Денег, что зарабатывала мать, хватало только на еду да на репетитора по математике, которого к Насте приставили. А зачем было приставлять? Все равно она только делала вид, что занималась. Уж этот бедный репетитор всю голову сломал, как только ей задачки не объяснял — Настя его даже и не слушала.

А потом мать неожиданно вышла замуж. Настя и не ожидала, что мать еще на что-то годится. Жить стало тяжелее. Отчим увез мать то ли в Чехию, то ли в Польшу, где у него, как он говорил, был какой-то небольшой бизнес. Настю определили в институт. Чтобы не скучала, приставили к ней шофера и няньку — готовить обед. На фиг ей нужен этот обед? Она и вообще-то часто не ела. Только, оказалось, ей нужно что-нибудь выпить. Спиртное. Настя даже сама не понимала, когда приучилась к такому распорядку, но это ей здорово помогало. Снимало все вопросы — что с нее возьмешь?

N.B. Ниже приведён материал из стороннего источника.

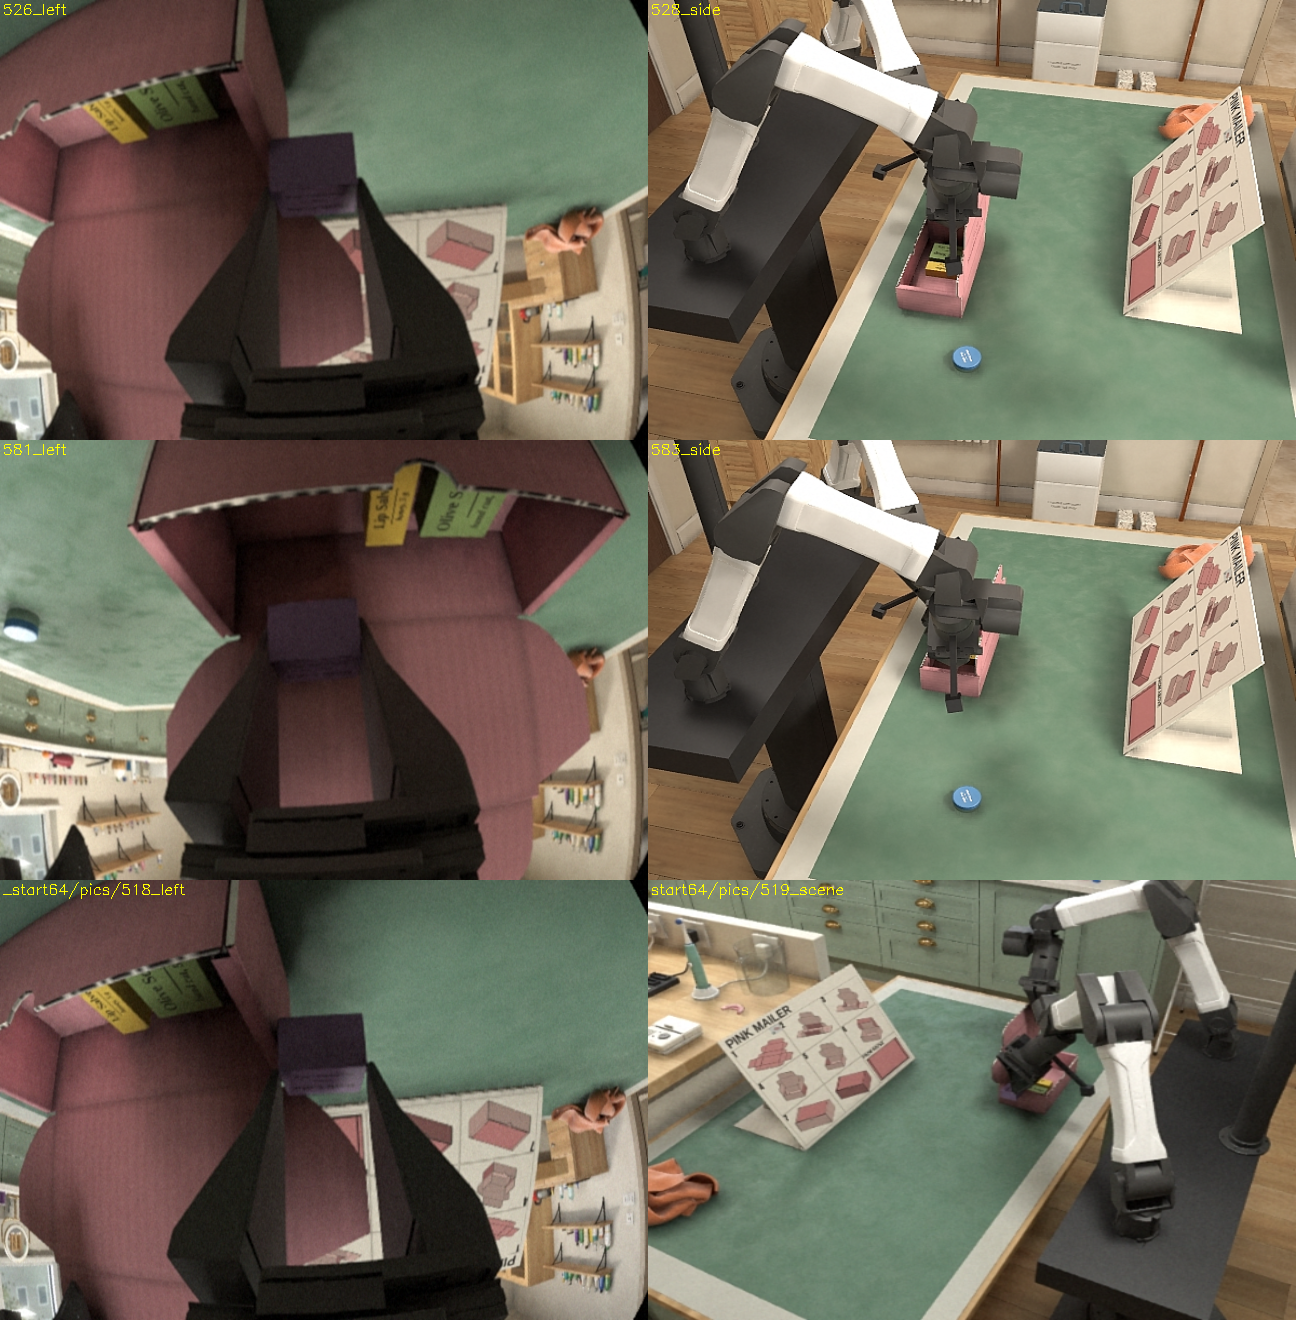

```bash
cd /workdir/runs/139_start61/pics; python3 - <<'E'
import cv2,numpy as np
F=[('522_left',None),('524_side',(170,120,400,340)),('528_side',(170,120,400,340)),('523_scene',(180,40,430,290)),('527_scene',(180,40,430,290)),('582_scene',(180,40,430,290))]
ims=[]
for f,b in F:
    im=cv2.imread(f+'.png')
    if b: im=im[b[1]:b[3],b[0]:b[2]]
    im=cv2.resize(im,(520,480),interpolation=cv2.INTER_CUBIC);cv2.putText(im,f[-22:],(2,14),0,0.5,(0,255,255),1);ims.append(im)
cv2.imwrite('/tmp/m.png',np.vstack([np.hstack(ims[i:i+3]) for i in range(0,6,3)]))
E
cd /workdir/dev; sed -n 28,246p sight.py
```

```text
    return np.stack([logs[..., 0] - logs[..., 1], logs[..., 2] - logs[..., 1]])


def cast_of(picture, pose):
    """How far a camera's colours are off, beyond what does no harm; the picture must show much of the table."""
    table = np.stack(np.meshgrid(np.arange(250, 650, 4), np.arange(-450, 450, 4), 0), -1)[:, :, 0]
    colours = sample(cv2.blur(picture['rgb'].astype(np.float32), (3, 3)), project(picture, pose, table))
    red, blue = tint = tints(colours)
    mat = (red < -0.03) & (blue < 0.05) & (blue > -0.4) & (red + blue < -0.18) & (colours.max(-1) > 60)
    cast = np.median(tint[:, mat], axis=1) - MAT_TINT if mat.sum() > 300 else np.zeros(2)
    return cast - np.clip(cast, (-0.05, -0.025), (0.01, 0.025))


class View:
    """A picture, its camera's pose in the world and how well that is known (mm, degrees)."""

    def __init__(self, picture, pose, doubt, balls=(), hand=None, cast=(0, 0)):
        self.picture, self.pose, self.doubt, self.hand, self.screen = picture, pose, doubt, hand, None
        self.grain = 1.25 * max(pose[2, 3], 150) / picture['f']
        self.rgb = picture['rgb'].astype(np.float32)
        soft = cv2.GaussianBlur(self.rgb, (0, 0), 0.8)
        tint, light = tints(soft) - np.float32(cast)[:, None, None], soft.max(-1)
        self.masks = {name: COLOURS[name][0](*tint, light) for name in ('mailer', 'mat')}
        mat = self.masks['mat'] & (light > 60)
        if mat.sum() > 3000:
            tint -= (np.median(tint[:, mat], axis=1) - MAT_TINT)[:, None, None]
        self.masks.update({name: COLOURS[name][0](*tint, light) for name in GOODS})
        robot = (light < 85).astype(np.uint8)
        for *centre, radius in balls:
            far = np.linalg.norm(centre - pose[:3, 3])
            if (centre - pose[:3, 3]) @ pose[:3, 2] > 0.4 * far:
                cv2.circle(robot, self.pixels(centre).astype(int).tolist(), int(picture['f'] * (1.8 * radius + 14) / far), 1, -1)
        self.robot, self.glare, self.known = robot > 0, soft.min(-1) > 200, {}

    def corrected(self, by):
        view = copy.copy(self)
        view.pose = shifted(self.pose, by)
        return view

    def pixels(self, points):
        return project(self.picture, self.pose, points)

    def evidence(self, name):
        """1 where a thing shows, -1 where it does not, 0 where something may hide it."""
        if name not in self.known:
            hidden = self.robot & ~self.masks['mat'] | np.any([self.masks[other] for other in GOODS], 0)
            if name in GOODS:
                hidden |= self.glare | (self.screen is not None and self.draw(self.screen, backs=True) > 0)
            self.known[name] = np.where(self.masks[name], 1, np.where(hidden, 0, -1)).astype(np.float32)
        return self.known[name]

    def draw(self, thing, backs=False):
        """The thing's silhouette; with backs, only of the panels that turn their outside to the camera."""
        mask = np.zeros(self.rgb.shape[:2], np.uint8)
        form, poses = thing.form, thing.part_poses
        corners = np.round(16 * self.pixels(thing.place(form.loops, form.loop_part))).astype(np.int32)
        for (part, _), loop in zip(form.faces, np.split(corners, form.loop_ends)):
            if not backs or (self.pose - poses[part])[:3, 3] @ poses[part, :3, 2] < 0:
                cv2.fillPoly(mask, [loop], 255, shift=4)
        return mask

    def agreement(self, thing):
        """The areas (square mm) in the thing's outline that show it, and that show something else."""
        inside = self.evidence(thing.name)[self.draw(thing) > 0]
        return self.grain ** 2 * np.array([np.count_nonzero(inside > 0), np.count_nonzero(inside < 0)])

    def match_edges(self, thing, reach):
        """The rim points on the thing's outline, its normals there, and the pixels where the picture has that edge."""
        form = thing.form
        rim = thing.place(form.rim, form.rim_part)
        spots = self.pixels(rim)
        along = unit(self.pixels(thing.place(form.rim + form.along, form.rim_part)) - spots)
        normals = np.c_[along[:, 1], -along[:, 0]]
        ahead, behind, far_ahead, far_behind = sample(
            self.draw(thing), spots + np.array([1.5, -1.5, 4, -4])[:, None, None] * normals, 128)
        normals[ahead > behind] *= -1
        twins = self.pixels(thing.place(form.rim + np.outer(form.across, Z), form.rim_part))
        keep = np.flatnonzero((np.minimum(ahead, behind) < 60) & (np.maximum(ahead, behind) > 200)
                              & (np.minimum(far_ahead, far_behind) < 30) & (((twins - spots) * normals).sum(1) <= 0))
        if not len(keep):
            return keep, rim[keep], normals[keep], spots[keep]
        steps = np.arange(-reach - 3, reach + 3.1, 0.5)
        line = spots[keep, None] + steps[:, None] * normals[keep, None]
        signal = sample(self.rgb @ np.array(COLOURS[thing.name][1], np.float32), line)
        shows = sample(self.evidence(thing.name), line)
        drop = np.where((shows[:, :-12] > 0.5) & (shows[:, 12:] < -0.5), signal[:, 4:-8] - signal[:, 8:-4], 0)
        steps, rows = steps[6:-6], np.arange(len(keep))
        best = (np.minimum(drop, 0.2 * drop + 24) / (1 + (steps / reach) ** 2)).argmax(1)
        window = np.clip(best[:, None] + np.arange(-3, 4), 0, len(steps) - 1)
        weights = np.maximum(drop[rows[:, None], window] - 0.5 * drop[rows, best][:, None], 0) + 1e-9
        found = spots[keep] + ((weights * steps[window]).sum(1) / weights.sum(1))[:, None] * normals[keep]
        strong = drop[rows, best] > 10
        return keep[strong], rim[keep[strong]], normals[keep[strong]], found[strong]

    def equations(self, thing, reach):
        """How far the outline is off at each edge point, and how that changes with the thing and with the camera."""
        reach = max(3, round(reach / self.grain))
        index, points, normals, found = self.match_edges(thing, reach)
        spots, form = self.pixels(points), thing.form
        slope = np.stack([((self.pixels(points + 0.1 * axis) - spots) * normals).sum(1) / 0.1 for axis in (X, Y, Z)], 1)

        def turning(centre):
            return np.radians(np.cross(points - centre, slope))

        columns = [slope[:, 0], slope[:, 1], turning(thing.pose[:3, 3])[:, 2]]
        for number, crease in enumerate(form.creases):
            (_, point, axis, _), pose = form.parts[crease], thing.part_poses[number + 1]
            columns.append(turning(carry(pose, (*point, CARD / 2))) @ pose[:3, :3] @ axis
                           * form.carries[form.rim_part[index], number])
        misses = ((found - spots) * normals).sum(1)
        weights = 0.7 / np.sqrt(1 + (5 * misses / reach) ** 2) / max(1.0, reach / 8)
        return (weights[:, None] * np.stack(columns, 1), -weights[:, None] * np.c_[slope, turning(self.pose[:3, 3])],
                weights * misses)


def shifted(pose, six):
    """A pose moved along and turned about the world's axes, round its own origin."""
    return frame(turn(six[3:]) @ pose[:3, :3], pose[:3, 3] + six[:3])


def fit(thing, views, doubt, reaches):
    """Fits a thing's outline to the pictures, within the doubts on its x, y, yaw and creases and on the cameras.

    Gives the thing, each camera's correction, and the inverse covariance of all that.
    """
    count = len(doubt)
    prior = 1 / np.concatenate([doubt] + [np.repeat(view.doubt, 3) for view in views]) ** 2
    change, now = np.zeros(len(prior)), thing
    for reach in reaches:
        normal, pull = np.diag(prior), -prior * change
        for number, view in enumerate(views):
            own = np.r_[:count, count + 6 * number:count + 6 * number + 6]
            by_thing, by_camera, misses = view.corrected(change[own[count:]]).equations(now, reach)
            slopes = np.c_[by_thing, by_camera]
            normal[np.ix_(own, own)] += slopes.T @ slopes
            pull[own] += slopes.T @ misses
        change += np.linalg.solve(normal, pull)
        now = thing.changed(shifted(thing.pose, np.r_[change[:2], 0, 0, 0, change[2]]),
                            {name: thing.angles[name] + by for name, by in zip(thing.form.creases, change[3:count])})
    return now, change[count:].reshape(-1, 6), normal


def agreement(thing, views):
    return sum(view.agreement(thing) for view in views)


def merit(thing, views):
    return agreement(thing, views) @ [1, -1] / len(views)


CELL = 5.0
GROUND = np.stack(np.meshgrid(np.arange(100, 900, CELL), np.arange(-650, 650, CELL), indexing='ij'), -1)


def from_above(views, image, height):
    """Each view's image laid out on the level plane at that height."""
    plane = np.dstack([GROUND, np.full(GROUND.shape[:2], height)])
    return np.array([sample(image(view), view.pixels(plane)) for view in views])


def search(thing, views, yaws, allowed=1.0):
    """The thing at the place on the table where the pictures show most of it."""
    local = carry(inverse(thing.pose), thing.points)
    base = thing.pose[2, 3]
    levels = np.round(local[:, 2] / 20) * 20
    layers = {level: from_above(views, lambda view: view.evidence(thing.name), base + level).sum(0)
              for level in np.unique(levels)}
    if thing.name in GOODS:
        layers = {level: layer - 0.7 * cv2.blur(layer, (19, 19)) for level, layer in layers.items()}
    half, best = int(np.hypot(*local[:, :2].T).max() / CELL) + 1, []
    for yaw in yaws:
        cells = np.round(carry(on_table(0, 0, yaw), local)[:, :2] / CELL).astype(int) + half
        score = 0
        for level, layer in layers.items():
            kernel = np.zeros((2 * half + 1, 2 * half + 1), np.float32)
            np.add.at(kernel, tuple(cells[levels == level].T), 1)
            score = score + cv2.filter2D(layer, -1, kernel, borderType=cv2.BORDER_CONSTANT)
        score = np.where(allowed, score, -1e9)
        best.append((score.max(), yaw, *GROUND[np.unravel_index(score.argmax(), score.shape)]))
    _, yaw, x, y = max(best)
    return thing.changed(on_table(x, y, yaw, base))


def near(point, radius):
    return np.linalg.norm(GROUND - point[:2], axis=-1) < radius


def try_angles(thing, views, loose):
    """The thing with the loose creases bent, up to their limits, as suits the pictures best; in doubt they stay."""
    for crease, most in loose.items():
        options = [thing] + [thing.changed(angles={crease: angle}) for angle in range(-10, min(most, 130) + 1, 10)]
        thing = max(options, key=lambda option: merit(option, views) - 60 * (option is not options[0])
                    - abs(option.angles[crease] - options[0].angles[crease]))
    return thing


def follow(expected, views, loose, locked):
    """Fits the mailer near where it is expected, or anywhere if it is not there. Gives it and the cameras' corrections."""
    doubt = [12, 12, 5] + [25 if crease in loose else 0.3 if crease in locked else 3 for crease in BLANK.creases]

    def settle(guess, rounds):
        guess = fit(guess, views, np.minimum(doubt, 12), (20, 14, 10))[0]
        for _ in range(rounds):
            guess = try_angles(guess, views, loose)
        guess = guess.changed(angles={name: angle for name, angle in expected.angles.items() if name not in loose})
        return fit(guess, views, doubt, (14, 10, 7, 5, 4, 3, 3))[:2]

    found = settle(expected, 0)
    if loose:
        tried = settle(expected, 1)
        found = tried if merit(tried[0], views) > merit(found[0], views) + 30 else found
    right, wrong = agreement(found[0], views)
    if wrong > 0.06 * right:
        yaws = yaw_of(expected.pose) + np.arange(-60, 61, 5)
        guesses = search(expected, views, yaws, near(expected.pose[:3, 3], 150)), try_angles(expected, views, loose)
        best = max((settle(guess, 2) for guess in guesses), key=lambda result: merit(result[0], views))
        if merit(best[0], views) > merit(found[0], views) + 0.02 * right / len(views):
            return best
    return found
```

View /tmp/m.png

В последнее время Настя стала ходить на бульвар. Там ребята собирались прикольные. Такого нарасскажут — ни в одном учебнике не написано. Еще она любила фантастику. Часто думала: что бы она стала делать, если бы пришлось оказаться там, в другом мире… Как бы она разговаривала, что ела?

Ох, какая яркая луна выкатилась на небо! Даже звезд не видно. Звезды видно, только если лечь на землю и с боков загородить лицо листьями лопуха. Мать несколько раз показывала ей Большую Медведицу, но Настя не понимала: откуда у нее ковш? И что такое ковш, если на небе медведица? Поэтому, наверное, и запомнить не могла. Интересно, есть ли на небе люди? Вообще-то, Настя не любила людей. Все время куда-то лезут, чего-то хотят. Неужели не могут просто жить? Смотреть на небо? Нюхать жасмин?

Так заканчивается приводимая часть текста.